The entire herd mobilized instantly. It wasn't a run; it was an eruption. Twenty massive beasts turned and charged.

The ground shook so violently Sol nearly lost his footing. The sound was deafening… the Bone-Rattle of twenty beasts synchronizing their charge created a sonic vibration that rattled his teeth. It was a frequency that induced pure terror in lesser creatures.

BOOM. BOOM. BOOM.

The charge began.

"Oh, shit," Sol whispered, realizing the speed of the thing.

Sol sprinted madly. He didn't look back. He didn't need to. The sound of the forest being demolished behind him was motivation enough. Trees were snapping like toothpicks. The herd was a landslide of meat and bone, and he was the pebble rolling ahead of it.
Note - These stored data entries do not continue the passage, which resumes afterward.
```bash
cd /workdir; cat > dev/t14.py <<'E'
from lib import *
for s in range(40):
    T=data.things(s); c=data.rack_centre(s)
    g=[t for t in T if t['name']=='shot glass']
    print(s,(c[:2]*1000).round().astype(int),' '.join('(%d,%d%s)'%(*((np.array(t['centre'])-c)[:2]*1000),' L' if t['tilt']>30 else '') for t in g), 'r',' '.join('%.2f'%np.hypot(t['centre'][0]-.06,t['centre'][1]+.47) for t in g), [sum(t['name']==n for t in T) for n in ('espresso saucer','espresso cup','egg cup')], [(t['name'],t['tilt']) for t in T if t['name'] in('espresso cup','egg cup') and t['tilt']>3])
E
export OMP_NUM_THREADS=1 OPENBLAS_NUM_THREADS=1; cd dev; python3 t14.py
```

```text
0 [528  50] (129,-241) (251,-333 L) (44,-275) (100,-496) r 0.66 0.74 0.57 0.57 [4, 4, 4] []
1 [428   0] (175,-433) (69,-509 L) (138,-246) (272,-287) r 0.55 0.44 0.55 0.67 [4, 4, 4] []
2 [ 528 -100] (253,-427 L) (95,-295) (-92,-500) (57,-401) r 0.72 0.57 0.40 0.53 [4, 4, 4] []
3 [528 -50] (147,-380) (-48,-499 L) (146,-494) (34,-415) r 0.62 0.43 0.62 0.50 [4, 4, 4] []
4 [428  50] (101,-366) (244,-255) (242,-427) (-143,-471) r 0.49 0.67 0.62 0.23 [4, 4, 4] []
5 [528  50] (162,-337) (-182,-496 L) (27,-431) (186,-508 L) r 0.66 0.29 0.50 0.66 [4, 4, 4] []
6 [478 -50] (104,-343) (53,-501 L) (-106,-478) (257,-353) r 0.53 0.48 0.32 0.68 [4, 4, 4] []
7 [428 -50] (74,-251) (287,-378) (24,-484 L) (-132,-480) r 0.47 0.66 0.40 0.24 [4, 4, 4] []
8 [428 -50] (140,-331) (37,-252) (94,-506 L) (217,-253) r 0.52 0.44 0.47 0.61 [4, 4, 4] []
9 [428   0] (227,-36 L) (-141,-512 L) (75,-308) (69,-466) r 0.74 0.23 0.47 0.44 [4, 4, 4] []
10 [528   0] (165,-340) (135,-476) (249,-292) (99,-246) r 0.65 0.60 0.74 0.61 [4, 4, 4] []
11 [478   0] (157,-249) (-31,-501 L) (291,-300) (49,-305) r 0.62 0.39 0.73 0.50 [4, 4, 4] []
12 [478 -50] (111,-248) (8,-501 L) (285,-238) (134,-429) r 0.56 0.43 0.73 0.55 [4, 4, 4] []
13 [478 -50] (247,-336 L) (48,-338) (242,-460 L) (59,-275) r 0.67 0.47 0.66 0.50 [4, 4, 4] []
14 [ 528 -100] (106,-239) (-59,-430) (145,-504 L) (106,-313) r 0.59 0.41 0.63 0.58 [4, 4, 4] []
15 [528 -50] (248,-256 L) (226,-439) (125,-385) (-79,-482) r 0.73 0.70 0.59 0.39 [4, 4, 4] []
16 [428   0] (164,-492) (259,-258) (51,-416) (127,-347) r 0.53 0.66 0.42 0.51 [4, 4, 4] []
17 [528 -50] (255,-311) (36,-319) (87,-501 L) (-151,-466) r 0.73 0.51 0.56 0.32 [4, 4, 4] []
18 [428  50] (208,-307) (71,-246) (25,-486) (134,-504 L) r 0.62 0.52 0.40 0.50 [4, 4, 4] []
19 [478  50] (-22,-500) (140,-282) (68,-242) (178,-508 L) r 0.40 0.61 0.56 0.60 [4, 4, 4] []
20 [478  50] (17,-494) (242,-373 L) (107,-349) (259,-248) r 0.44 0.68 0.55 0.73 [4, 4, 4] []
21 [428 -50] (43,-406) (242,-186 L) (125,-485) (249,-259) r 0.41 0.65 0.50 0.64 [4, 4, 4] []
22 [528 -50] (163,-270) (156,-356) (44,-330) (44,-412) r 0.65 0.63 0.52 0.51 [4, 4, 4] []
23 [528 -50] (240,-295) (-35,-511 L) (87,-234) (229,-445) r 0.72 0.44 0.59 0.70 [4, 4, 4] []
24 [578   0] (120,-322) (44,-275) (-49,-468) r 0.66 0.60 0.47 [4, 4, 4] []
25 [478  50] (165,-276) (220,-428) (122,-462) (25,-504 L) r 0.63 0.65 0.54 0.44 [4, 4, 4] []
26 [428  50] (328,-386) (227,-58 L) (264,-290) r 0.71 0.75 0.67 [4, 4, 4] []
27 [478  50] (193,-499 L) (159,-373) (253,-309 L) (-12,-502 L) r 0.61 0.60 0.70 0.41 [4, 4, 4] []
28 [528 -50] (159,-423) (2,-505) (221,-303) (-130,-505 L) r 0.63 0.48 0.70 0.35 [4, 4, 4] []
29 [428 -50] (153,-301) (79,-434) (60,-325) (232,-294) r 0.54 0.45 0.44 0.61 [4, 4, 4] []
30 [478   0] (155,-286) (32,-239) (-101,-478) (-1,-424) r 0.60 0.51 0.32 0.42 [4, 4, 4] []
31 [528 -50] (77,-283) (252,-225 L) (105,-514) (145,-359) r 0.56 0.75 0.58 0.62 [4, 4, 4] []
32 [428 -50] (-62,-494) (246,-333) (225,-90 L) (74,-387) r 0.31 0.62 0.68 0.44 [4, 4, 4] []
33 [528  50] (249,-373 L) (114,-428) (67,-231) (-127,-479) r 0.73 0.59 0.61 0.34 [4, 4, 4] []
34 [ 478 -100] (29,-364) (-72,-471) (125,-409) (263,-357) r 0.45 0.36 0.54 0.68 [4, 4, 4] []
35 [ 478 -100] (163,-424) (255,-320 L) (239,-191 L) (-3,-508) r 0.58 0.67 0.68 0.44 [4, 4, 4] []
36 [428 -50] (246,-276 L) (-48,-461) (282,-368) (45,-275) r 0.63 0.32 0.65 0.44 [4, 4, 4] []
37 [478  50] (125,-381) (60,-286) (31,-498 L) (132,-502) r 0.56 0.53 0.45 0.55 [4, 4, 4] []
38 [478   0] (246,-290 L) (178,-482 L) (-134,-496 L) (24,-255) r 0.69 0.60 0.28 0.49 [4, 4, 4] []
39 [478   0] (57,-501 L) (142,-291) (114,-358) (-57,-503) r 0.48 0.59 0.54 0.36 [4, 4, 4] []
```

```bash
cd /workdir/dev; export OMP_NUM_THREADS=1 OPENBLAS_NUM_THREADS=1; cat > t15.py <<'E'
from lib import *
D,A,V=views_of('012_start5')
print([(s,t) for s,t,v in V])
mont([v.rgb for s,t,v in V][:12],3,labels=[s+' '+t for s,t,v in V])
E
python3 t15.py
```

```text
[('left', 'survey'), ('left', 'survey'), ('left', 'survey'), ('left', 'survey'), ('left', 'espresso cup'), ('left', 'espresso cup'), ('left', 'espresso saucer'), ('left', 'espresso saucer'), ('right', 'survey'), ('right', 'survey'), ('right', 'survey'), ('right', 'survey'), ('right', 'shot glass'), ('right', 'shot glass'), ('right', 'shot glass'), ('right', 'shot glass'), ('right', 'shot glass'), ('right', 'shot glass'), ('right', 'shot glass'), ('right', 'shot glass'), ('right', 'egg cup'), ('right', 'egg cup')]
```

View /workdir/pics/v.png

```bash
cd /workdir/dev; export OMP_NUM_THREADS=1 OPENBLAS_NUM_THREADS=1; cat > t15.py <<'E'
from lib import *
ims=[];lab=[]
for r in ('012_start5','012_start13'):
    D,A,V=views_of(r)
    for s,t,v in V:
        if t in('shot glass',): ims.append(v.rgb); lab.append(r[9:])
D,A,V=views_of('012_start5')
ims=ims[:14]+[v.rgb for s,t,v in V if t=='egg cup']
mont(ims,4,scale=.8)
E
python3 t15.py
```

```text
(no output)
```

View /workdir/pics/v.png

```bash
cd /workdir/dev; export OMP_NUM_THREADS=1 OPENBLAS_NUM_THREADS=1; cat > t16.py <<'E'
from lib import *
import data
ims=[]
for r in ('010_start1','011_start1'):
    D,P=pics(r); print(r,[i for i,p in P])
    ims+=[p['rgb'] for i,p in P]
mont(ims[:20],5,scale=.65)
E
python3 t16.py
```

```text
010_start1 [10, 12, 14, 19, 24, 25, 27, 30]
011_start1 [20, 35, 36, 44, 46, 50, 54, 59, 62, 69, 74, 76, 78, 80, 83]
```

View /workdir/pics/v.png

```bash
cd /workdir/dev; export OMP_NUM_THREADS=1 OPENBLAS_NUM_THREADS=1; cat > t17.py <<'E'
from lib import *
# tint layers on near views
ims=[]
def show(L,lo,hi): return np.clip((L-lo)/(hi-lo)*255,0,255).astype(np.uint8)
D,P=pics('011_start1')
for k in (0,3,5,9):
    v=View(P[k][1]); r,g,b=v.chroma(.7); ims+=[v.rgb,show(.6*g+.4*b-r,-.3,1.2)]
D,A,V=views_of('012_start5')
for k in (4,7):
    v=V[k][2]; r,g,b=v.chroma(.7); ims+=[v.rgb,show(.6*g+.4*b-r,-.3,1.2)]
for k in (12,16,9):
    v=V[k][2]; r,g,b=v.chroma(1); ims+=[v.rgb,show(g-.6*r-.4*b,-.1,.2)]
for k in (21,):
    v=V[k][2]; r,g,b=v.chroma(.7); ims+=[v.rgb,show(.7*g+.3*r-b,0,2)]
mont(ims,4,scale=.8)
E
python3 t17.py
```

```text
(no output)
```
He didn't use his full stealth; he needed them to follow. He ran with everything he had, leaping over roots, ducking under branches, leading the unstoppable force of nature straight toward the ravine where Vurok was playing hunter.

"Come on!" Sol laughed breathlessly, his lungs burning, vaulting over a fallen log. "Come get me!"

He led the beast on a direct intercept course. He could hear the screams of the boarling ahead… high-pitched wails of pain.

The Mama Boar heard them too. And so did the others.

ROAAAAR!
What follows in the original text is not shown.